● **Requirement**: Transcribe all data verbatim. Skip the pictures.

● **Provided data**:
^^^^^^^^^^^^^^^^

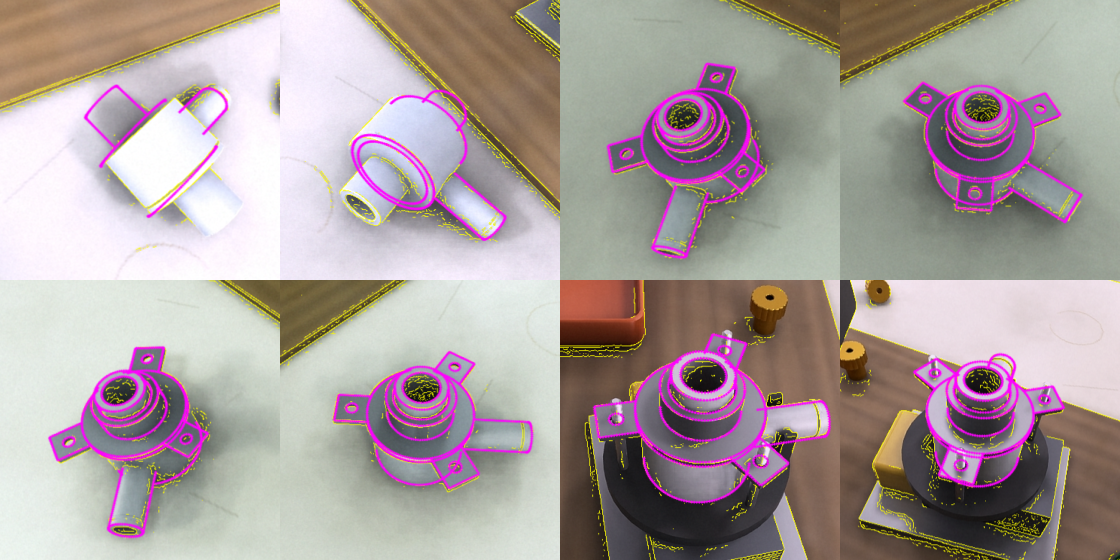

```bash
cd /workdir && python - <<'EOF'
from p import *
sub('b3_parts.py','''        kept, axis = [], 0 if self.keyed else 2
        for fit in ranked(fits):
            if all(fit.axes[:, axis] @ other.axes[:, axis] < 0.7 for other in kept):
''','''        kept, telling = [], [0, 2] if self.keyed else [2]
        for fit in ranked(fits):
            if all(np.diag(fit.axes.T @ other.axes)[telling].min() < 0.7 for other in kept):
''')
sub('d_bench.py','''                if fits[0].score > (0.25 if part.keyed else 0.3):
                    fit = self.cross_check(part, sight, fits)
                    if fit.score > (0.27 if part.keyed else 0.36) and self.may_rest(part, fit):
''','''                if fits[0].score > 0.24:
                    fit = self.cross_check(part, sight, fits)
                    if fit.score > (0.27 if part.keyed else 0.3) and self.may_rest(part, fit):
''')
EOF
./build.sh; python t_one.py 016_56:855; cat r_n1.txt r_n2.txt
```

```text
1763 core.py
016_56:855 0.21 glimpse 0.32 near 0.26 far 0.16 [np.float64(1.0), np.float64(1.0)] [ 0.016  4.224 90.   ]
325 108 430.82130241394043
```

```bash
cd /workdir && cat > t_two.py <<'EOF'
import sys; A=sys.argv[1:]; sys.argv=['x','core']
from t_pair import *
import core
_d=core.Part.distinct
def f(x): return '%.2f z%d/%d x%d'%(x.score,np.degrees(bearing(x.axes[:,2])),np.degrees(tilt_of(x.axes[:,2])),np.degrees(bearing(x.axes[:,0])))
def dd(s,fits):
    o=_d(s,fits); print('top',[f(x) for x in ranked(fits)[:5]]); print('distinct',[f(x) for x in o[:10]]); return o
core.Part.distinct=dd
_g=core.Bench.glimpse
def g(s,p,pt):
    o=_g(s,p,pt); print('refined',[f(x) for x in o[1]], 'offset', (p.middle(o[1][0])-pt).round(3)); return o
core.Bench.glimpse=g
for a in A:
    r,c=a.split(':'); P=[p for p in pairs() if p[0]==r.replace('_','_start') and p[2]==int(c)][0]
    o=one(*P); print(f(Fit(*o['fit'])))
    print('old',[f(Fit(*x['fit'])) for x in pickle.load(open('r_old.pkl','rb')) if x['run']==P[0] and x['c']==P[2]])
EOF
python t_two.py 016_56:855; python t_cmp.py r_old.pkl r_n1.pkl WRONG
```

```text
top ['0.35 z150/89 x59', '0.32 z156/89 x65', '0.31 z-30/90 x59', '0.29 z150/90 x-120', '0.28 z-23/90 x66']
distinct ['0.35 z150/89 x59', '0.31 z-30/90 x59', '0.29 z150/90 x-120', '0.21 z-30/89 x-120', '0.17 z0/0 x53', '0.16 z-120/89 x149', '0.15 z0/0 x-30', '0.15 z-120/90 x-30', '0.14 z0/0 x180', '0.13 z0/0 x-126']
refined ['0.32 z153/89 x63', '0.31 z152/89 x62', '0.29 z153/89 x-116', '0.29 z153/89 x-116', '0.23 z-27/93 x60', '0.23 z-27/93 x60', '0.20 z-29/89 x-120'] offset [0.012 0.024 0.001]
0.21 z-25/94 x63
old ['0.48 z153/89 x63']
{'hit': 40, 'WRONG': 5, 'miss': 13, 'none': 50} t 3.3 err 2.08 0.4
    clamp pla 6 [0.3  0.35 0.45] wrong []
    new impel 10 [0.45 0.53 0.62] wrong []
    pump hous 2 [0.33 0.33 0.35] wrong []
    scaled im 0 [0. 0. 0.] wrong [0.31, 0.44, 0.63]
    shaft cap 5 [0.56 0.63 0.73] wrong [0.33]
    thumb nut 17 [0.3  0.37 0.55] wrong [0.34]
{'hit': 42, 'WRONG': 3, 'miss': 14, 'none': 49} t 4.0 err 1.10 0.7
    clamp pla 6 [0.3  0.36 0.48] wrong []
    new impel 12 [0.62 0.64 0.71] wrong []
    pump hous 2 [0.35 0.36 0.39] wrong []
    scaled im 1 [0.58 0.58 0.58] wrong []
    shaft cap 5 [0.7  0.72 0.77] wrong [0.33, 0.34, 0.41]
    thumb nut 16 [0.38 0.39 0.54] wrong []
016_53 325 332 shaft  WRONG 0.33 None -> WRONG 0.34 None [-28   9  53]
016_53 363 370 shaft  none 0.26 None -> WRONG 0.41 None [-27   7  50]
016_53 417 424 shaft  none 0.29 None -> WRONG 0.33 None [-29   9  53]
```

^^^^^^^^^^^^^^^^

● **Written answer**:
```bash
cd /workdir && python - <<'EOF'
from p import *
sub('b3_parts.py','''        kept, axis = [], 0 if self.keyed else 2
        for fit in ranked(fits):
            if all(fit.axes[:, axis] @ other.axes[:, axis] < 0.7 for other in kept):
''','''        kept, telling = [], [0, 2] if self.keyed else [2]
        for fit in ranked(fits):
            if all(np.diag(fit.axes.T @ other.axes)[telling].min() < 0.7 for other in kept):
''')
sub('d_bench.py','''                if fits[0].score > (0.25 if part.keyed else 0.3):
                    fit = self.cross_check(part, sight, fits)
                    if fit.score > (0.27 if part.keyed else 0.36) and self.may_rest(part, fit):
''','''                if fits[0].score > 0.24:
                    fit = self.cross_check(part, sight, fits)
                    if fit.score > (0.27 if part.keyed else 0.3) and self.may_rest(part, fit):
''')
EOF
./build.sh; python t_one.py 016_56:855; cat r_n1.txt r_n2.txt
```

```text
1763 core.py
016_56:855 0.21 glimpse 0.32 near 0.26 far 0.16 [np.float64(1.0), np.float64(1.0)] [ 0.016  4.224 90.   ]
325 108 430.82130241394043
```

```bash
cd /workdir && cat > t_two.py <<'EOF'
import sys; A=sys.argv[1:]; sys.argv=['x','core']
from t_pair import *
import core
_d=core.Part.distinct
def f(x): return '%.2f z%d/%d x%d'%(x.score,np.degrees(bearing(x.axes[:,2])),np.degrees(tilt_of(x.axes[:,2])),np.degrees(bearing(x.axes[:,0])))
def dd(s,fits):
    o=_d(s,fits); print('top',[f(x) for x in ranked(fits)[:5]]); print('distinct',[f(x) for x in o[:10]]); return o
core.Part.distinct=dd
_g=core.Bench.glimpse
def g(s,p,pt):
    o=_g(s,p,pt); print('refined',[f(x) for x in o[1]], 'offset', (p.middle(o[1][0])-pt).round(3)); return o
core.Bench.glimpse=g
for a in A:
    r,c=a.split(':'); P=[p for p in pairs() if p[0]==r.replace('_','_start') and p[2]==int(c)][0]
    o=one(*P); print(f(Fit(*o['fit'])))
    print('old',[f(Fit(*x['fit'])) for x in pickle.load(open('r_old.pkl','rb')) if x['run']==P[0] and x['c']==P[2]])
EOF
python t_two.py 016_56:855; python t_cmp.py r_old.pkl r_n1.pkl WRONG
```

```text
top ['0.35 z150/89 x59', '0.32 z156/89 x65', '0.31 z-30/90 x59', '0.29 z150/90 x-120', '0.28 z-23/90 x66']
distinct ['0.35 z150/89 x59', '0.31 z-30/90 x59', '0.29 z150/90 x-120', '0.21 z-30/89 x-120', '0.17 z0/0 x53', '0.16 z-120/89 x149', '0.15 z0/0 x-30', '0.15 z-120/90 x-30', '0.14 z0/0 x180', '0.13 z0/0 x-126']
refined ['0.32 z153/89 x63', '0.31 z152/89 x62', '0.29 z153/89 x-116', '0.29 z153/89 x-116', '0.23 z-27/93 x60', '0.23 z-27/93 x60', '0.20 z-29/89 x-120'] offset [0.012 0.024 0.001]
0.21 z-25/94 x63
old ['0.48 z153/89 x63']
{'hit': 40, 'WRONG': 5, 'miss': 13, 'none': 50} t 3.3 err 2.08 0.4
    clamp pla 6 [0.3  0.35 0.45] wrong []
    new impel 10 [0.45 0.53 0.62] wrong []
    pump hous 2 [0.33 0.33 0.35] wrong []
    scaled im 0 [0. 0. 0.] wrong [0.31, 0.44, 0.63]
    shaft cap 5 [0.56 0.63 0.73] wrong [0.33]
    thumb nut 17 [0.3  0.37 0.55] wrong [0.34]
{'hit': 42, 'WRONG': 3, 'miss': 14, 'none': 49} t 4.0 err 1.10 0.7
    clamp pla 6 [0.3  0.36 0.48] wrong []
    new impel 12 [0.62 0.64 0.71] wrong []
    pump hous 2 [0.35 0.36 0.39] wrong []
    scaled im 1 [0.58 0.58 0.58] wrong []
    shaft cap 5 [0.7  0.72 0.77] wrong [0.33, 0.34, 0.41]
    thumb nut 16 [0.38 0.39 0.54] wrong []
016_53 325 332 shaft  WRONG 0.33 None -> WRONG 0.34 None [-28   9  53]
016_53 363 370 shaft  none 0.26 None -> WRONG 0.41 None [-27   7  50]
016_53 417 424 shaft  none 0.29 None -> WRONG 0.33 None [-29   9  53]
```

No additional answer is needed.